In Praise of Lana Del Rey’s Very Normal Wedding
Lana Del Rey could have married anyone. The singer is gorgeous, famous, talented, and loaded. But rather than snagging a celebrity husband, the 39-year-old pop star tied the knot last week with a normie: 49-year-old alligator tour guide Jeremy Dufrene. It was a low-key affair. The couple said “I do” by the water in Des Allemands, Louisiana, with Del Rey wearing a floor-length white gown. Kat Rosenfield has more to say on this refreshingly down-to-earth love story:
Lana Del Rey is officially off the market. The singer-songwriter got married this weekend in LA—as in Louisiana, not Los Angeles. The lucky groom: an alligator tour captain named Jeremy Dufrene, who is not only not famous but basically the flannel shirt–wearing, airboat-driving platonic ideal of the American non-celebrity.

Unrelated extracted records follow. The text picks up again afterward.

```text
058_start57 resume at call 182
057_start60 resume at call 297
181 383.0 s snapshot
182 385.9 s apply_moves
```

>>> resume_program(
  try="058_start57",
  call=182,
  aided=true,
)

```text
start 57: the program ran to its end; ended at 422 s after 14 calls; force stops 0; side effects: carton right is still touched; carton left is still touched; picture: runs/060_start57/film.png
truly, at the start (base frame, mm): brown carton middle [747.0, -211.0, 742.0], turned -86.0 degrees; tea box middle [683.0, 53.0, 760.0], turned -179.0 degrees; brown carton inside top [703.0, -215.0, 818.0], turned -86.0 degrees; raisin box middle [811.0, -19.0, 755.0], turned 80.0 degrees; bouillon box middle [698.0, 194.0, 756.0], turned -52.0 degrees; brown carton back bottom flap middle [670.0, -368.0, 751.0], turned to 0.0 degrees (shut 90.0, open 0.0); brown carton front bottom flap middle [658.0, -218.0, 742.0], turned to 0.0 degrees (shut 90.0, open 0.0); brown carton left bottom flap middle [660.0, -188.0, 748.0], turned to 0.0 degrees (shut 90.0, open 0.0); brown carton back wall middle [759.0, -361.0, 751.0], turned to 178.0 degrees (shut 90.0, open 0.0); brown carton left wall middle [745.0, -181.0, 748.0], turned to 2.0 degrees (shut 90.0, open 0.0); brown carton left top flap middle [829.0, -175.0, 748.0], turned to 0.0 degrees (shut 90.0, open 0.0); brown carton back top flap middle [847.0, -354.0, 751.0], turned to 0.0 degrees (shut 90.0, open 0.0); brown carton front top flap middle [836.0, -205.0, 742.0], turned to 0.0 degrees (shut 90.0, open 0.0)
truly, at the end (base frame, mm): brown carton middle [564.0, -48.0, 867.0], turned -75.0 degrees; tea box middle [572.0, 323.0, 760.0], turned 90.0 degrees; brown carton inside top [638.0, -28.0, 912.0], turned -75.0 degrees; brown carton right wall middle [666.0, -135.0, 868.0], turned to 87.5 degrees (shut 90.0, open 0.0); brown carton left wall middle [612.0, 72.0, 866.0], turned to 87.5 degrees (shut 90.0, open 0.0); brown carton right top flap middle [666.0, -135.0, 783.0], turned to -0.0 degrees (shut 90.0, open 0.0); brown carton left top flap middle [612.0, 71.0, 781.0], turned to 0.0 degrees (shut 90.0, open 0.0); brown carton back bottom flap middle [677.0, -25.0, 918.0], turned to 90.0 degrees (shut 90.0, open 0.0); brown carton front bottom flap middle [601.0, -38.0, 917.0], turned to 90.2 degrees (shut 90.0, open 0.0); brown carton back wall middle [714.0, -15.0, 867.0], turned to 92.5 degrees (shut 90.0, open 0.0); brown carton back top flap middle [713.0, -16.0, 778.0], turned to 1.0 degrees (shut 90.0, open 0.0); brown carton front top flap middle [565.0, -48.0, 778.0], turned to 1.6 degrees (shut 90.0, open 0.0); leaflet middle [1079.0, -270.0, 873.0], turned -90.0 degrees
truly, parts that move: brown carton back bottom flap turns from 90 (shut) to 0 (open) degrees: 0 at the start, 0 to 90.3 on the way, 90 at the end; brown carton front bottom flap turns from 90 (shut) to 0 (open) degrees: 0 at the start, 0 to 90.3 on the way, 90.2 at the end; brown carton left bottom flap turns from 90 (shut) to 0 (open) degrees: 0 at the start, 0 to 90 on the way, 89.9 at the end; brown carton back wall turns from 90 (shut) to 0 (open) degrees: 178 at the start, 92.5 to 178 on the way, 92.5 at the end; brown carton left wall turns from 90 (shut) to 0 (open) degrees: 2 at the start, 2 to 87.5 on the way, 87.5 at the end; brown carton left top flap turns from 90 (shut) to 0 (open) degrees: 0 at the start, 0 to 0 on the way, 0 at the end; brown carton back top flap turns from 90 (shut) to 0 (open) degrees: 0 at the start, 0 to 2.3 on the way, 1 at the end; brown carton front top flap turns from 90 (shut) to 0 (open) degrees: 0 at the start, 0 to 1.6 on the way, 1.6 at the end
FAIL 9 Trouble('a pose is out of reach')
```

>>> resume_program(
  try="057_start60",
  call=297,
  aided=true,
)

Their own wedding was like an exercise in keeping it low-key: The bride wore an elegant dress, and the ceremony took place on the bayou, where the couple met cute on one of Dufrene’s airboat tours several years ago. (No word yet on how many of the wedding party were alligators in tuxedos, but one assumes the answer falls somewhere on a scale of “a few” to “all of them.”)
If it makes me a sap to admit being charmed by this, fine: I think it’s goddamn adorable. In a world where the average celebrity wedding is a multiday, star-studded extravaganza (involving weirdly specific prenuptial agreements), Del Rey’s I-dos on the bayou with a 49-year-old boat guy are an absolutely delightful performance of normality—except better, because I don’t think it is a performance.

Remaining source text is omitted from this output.